Прежде всего он спросил меня, оказала ли я честь и придала ли очарование Лондону, избрав его своей резиденцией. Я не нашла нужным ответить, что, как мне прекрасно известно, я ничего не могу оказать или придать этому городу, и потому просто сказала, где я живу всегда.
– Столь грациозная и благовоспитанная леди, – изрек он, поцеловав свою правую перчатку и указывая ею в сторону танцующих, – отнесется снисходительно к недостаткам этих девиц. Мы делаем все, что в наших силах, дабы навести на них лоск… лоск… лоск!
Он сел рядом со мной, стараясь, как показалось мне, принять на скамье ту позу, в какой сидит на диване его августейший образец на известном гравированном портрете. И правда, вышло очень похоже.
– Навести лоск… лоск… лоск! – повторил он, беря понюшку табаку и слегка пошевеливая пальцами. – Но мы теперь уже не те, какими были, – если только я осмелюсь сказать это особе, грациозной не только от природы, но и благодаря искусству, – он поклонился, вздернув плечи, чего, кажется, не мог сделать, не поднимая бровей и не закрывая глаз, – мы теперь уже не те, какими были раньше в отношении хорошего тона.
– Разве, сэр? – усомнилась я.
– Мы выродились, – ответил он, качая головой с большим трудом, так как шейный платок очень мешал ему. – Век, стремящийся к равенству, не благоприятствует хорошему тону. Он способствует вульгарности. Быть может, я несколько пристрастен. Пожалуй, не мне говорить, что вот уже много лет, как меня прозвали «Джентльменом Тарвидропом», или что его королевское высочество принц-регент, заметив однажды, как я снял шляпу, когда он выезжал из Павильона в Брайтоне (прекрасное здание!), сделал мне честь осведомиться: «Кто он такой? Кто он такой, черт подери? Почему я с ним незнаком? Надо б ему платить тридцать тысяч в год!» Впрочем, все это пустяки, анекдоты… Однако они получили широкое распространение, сударыня… их до сих пор иногда повторяют в высшем свете.
– В самом деле? – сказала я.
Он ответил поклоном и высоко вздернул плечи.
– В высшем свете, – добавил он, – где пока еще сохраняется то немногое, что осталось у нас от хорошего тона. Англия – горе тебе, отечество мое! – выродилась и с каждым днем вырождается все больше. В ней осталось не так уж много джентльменов. Нас мало. У нас нет преемников – на смену нам идут ткачи.
– Но можно надеяться, что джентльмены не переведутся благодаря вам, – сказала я.

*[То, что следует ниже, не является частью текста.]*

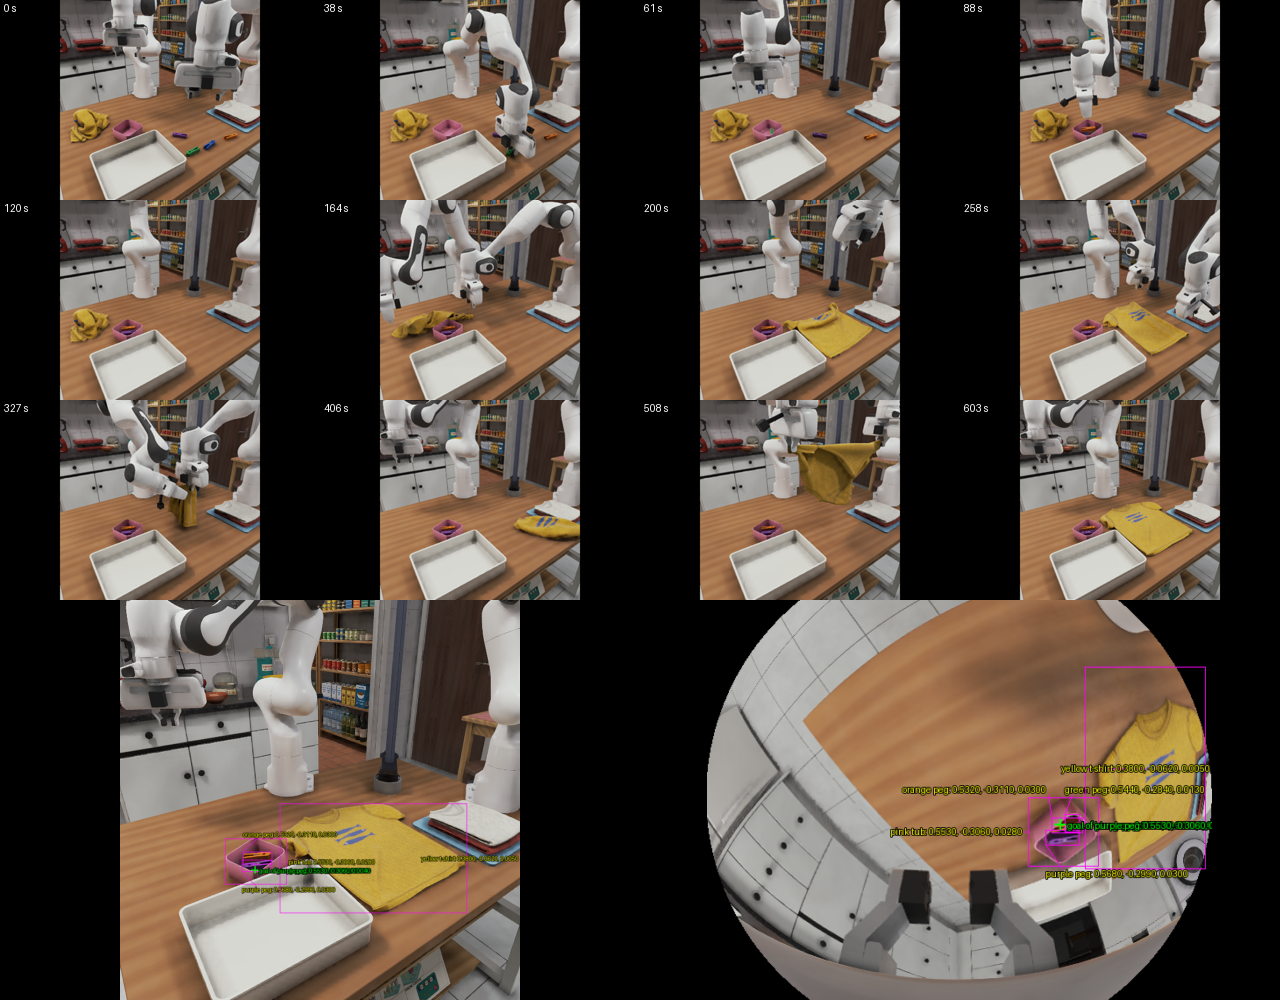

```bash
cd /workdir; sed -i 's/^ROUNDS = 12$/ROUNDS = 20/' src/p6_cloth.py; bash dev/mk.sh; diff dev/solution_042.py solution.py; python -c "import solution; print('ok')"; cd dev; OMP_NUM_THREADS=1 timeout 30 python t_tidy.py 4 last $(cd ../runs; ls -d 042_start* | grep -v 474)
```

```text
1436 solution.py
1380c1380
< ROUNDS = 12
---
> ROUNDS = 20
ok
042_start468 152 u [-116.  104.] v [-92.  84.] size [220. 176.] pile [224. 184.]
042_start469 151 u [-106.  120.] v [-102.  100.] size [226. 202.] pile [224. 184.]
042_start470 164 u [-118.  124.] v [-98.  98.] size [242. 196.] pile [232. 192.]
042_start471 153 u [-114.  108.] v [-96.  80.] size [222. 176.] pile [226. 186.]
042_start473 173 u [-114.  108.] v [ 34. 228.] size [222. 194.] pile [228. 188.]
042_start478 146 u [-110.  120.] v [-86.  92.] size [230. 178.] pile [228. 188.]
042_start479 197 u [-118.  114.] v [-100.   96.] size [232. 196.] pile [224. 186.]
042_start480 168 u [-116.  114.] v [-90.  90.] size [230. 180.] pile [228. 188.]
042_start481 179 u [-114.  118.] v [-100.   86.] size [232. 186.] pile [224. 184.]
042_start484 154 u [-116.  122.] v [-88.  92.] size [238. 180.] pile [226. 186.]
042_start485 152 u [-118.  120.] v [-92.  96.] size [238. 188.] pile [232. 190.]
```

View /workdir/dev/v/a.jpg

– Вы очень любезны, – улыбнулся он и снова поклонился, вздернув плечи. – Вы мне льстите. Но нет… нет! Учитель танцев должен отличаться хорошим тоном, но мне так и не удалось привить его своему бедному мальчику. Сохрани меня бог осуждать моего дорогого отпрыска, но про него никак нельзя сказать, что у него хороший тон.
– Он, по-видимому, прекрасно знает свое дело, – заметила я.
– Поймите меня правильно, сударыня; он действительно прекрасно знает свое дело. Все, что можно заучить, он заучил. Все, что можно преподать, он преподает. Но есть вещи… – он взял еще понюшку табаку и снова поклонился, как бы желая сказать: «Например, такие вот вещи».
Я посмотрела на середину комнаты, где жених мисс Джеллиби, занимаясь теперь с отдельными ученицами, усердствовал пуще прежнего.
– Мое милое дитя, – пробормотал мистер Тарвидроп, поправляя шейный платок.
– Ваш сын неутомим, – сказала я.
– Я вознагражден вашими словами, – отозвался мистер Тарвидроп. – В некоторых отношениях он идет по стопам своей матери – святой женщины. Вот было самоотверженное создание! О вы, женщины, прелестные женщины, – продолжал мистер Тарвидроп с весьма неприятной галантностью, – какой обольстительный пол!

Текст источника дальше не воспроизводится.